Menurut Chainalysis, pada kuartal keempat tahun 2025, alamat yang terkait IRGC menyumbang lebih dari setengah dari seluruh nilai yang diterima oleh entitas Iran, memindahkan lebih dari $3 miliar untuk mendukung jaringan milisi regional, memfasilitasi penjualan minyak, dan “mengakuisisi peralatan dual-use.” Setelah serangan udara gabungan AS dan Israel terhadap Iran akhir pekan lalu, data blockchain menunjukkan sekitar $10,3 juta dalam cryptocurrency mengalir keluar dari bursa Iran, dengan aliran keluar per jam yang sempat mendekati $2 juta saat aktivitas meningkat. Bitcoin turun ke harga $63.100 setelah laporan awal tentang serangan yang dipimpin AS/Israel sebelum pulih dan diperdagangkan di dekat $70.000 saat investor menilai konflik tersebut. Cryptocurrency terkemuka ini naik lebih jauh, hampir mencapai $74.000 pada hari Rabu sebelum menurun selama 24 jam terakhir ke harga terakhir di atas $71.000. Menurut Chainalysis, total pasar cryptocurrency Iran mencapai nilai $7,48 miliar pada tahun 2025. Namun, pertempuran baru-baru ini di wilayah tersebut juga mempengaruhi pasar cryptocurrency secara umum.
Selain reaksi pasar langsung, Chainalysis mengatakan bahwa tujuan utama tetap mendukung operasi eksternal di wilayah tersebut secara berkelanjutan. “Dana ini digunakan untuk membiayai jaringan proxy milisi regional, termasuk Hizbullah Lebanon, Hamas, dan Houthi, memfasilitasi pergerakan komoditas, minyak ilegal, dan senjata dalam skala yang belum pernah terlihat di blockchain sebelumnya,” kata mereka. Kenaikan aktivitas crypto ilegal ini tidak hanya terbatas di Timur Tengah, dengan Chainalysis memperkirakan bahwa alamat ilegal menerima setidaknya $154 miliar dalam aset digital pada tahun 2025. Dari jumlah tersebut, negara-negara yang dikenai sanksi menyumbang aliran crypto senilai $104 miliar. “Analisis ini menyoroti sejauh mana negara-negara seperti Iran, yang dikenai sanksi berat yang melarang pergerakan dana fiat, beralih ke crypto untuk memfasilitasi kegiatan perdagangan luar negeri dan telah mahir dalam mengaburkan aktivitas mereka di blockchain,” kata Chainalysis.

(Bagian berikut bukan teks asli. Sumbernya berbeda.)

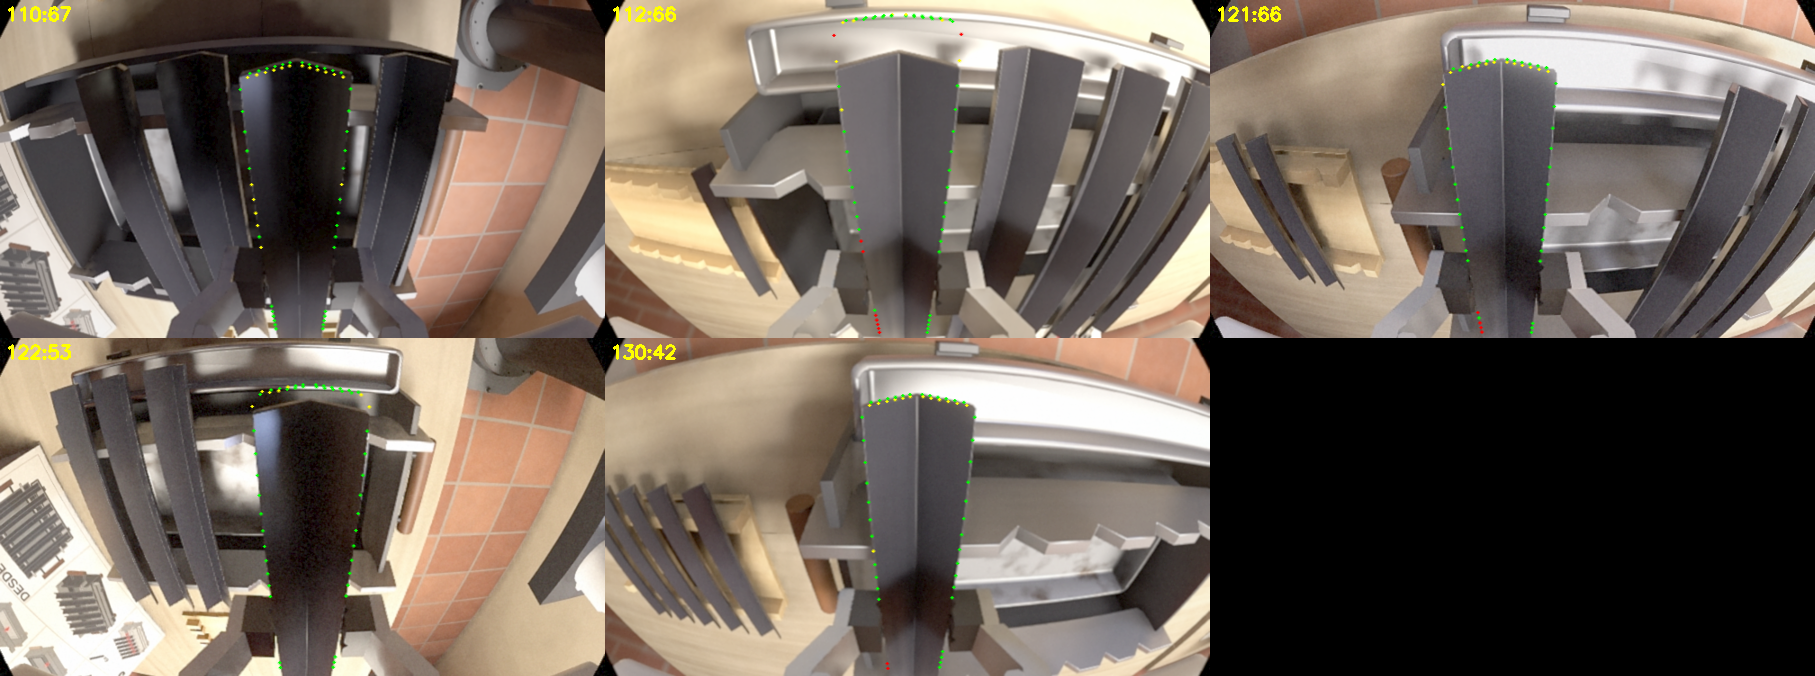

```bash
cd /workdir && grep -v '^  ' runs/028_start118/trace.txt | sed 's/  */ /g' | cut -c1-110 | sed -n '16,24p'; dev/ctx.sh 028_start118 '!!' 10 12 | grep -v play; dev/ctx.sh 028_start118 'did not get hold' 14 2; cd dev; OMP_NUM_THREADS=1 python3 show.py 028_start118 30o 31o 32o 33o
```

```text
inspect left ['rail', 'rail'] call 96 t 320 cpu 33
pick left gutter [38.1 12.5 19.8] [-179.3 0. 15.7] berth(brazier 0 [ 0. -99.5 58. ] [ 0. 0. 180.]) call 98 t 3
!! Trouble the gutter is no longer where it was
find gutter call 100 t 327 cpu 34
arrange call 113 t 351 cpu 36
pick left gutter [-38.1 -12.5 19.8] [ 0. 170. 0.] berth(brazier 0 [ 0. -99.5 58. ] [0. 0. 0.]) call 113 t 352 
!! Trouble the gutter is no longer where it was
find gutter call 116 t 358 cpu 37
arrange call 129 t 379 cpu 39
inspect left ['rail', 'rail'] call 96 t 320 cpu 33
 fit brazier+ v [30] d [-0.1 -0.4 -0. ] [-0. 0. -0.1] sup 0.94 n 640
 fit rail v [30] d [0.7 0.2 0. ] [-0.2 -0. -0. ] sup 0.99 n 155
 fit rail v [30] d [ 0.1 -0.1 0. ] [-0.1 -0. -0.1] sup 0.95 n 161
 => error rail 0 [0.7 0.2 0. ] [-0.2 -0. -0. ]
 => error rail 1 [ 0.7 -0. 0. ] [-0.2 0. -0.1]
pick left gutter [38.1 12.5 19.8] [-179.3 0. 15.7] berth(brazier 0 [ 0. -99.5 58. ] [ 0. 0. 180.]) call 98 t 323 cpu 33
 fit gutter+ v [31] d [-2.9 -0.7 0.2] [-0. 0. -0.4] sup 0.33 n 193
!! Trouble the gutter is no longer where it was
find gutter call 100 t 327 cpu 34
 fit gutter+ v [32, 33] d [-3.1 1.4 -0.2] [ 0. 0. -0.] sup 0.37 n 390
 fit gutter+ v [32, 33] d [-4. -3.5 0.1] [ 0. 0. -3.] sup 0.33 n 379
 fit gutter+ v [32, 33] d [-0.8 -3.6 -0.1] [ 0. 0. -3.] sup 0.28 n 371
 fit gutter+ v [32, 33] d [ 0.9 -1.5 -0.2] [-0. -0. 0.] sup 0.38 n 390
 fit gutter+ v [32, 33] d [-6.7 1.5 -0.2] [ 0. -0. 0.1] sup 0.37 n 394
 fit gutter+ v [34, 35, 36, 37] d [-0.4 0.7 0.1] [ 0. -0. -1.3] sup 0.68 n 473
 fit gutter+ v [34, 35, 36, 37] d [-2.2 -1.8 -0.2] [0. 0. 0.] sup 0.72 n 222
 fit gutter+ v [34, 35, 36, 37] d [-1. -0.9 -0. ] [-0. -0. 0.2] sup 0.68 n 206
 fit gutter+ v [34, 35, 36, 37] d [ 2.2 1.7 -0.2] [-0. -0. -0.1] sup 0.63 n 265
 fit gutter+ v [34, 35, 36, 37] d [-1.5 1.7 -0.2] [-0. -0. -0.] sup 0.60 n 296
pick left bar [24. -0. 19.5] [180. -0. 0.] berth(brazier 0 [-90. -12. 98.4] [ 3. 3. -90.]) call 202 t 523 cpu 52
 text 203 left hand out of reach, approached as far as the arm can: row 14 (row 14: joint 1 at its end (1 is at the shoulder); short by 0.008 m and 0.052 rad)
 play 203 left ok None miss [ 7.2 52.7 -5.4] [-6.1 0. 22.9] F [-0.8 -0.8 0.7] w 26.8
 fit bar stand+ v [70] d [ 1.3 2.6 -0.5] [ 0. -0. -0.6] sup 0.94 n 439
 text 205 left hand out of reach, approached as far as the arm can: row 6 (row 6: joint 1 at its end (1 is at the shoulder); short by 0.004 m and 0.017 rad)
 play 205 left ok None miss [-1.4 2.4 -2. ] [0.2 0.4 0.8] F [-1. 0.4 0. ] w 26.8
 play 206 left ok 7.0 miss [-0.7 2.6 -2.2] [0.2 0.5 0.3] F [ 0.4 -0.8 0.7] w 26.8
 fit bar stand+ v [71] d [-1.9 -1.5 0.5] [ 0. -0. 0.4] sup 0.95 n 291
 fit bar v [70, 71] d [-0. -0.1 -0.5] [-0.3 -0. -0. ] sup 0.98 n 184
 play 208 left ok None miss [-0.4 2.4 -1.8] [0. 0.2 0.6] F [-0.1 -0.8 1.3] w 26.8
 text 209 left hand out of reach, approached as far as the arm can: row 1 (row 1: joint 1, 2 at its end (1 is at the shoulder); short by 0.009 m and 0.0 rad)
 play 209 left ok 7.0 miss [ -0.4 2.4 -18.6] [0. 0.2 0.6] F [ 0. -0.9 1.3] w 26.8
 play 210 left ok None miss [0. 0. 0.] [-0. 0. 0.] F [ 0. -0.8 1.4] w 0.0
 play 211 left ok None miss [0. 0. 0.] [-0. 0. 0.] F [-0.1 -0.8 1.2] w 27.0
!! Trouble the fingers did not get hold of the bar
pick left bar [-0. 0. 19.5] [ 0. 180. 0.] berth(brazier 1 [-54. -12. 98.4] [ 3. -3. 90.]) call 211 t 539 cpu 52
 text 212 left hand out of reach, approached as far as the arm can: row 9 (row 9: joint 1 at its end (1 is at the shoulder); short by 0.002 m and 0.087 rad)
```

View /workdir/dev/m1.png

Di luar Timur Tengah, Rusia menyumbang sebagian volume aktivitas ilegal terbesar dengan stablecoin berbasis rubel A7A5, memproses transaksi sebesar $93,3 miliar dalam kurang dari setahun. Bursa cryptocurrency yang dikenai sanksi di Rusia, Grinex dan Meer, memproses masing-masing $305 juta dan $4,76 miliar dalam transaksi pada tahun 2025, menurut laporan. Aliran cryptocurrency di Venezuela mencapai $44,6 miliar pada tahun 2025, kata Chainalysis, mencatat bahwa warga Venezuela adalah pengguna awal crypto sebagai lindung nilai terhadap hiperinflasi dan ketidakstabilan yang berkepanjangan. “Selain itu, broker over-the-counter (OTC) informal, baik yang beroperasi di toko fisik maupun yang menawarkan layanan khusus warga Venezuela, terus berfungsi sebagai jalur masuk dan keluar,” kata laporan tersebut. “Beberapa broker memungkinkan pertukaran ke crypto dari bolivars yang disimpan di bank-bank Venezuela yang dikenai sanksi.” Korea Utara juga tetap menjadi sumber utama aktivitas crypto ilegal. Laporan memperkirakan bahwa peretas yang didukung Korea Utara mencuri lebih dari $2 miliar dalam cryptocurrency pada tahun 2025, menjadikannya tahun terbesar dalam sejarah pencurian crypto negara tersebut.
Laporan ini juga menyoroti aliran besar cryptocurrency melalui pencucian uang dan penipuan di Asia Tenggara, di mana Grup Huione yang dikenai sanksi memproses lebih dari $98 miliar dalam cryptocurrency antara Agustus 2021 dan Januari 2025.